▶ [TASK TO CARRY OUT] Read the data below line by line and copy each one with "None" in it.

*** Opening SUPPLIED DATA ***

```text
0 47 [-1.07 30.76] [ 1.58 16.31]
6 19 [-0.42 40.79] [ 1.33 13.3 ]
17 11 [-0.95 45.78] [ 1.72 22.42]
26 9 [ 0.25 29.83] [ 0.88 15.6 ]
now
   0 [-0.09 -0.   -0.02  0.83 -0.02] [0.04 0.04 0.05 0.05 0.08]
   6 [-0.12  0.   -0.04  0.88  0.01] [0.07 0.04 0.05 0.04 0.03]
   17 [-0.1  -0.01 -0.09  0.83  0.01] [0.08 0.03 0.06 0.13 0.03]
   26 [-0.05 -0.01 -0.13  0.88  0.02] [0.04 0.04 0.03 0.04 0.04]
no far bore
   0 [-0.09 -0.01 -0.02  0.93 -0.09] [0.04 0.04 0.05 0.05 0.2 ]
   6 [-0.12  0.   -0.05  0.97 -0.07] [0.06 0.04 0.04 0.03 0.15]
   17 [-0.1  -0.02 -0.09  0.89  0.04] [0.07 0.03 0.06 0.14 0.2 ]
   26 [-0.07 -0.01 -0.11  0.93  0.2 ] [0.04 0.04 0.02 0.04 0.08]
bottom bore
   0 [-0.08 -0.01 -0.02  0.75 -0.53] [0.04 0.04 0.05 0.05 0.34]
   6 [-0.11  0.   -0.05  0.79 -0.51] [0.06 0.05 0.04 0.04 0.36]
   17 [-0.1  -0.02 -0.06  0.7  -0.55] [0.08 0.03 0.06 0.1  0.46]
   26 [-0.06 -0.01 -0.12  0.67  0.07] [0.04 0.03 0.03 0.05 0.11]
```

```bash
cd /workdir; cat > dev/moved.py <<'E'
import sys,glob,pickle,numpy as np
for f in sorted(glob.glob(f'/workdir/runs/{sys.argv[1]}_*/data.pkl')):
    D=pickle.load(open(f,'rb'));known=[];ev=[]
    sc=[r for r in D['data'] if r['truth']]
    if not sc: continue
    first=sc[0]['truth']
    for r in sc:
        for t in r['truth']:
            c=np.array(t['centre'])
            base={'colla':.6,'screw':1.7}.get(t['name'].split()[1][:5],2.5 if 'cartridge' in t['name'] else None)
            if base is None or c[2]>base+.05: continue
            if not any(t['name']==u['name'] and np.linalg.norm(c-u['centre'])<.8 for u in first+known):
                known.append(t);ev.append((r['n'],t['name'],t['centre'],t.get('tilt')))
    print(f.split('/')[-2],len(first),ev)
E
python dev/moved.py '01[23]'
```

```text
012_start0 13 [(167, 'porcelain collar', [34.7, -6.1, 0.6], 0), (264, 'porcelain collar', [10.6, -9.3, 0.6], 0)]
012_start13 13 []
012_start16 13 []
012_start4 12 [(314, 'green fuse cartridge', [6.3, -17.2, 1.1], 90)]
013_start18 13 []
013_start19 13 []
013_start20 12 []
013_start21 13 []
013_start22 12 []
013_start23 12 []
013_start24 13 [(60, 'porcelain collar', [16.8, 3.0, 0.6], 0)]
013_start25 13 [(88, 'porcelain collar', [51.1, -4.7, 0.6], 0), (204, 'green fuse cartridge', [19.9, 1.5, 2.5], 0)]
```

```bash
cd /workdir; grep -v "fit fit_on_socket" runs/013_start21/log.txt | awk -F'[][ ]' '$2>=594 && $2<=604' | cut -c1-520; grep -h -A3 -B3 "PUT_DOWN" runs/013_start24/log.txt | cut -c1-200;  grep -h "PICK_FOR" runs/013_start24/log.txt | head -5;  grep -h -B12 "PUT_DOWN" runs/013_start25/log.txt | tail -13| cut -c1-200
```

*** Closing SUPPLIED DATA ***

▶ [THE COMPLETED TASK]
            base={'colla':.6,'screw':1.7}.get(t['name'].split()[1][:5],2.5 if 'cartridge' in t['name'] else None)
            if base is None or c[2]>base+.05: continue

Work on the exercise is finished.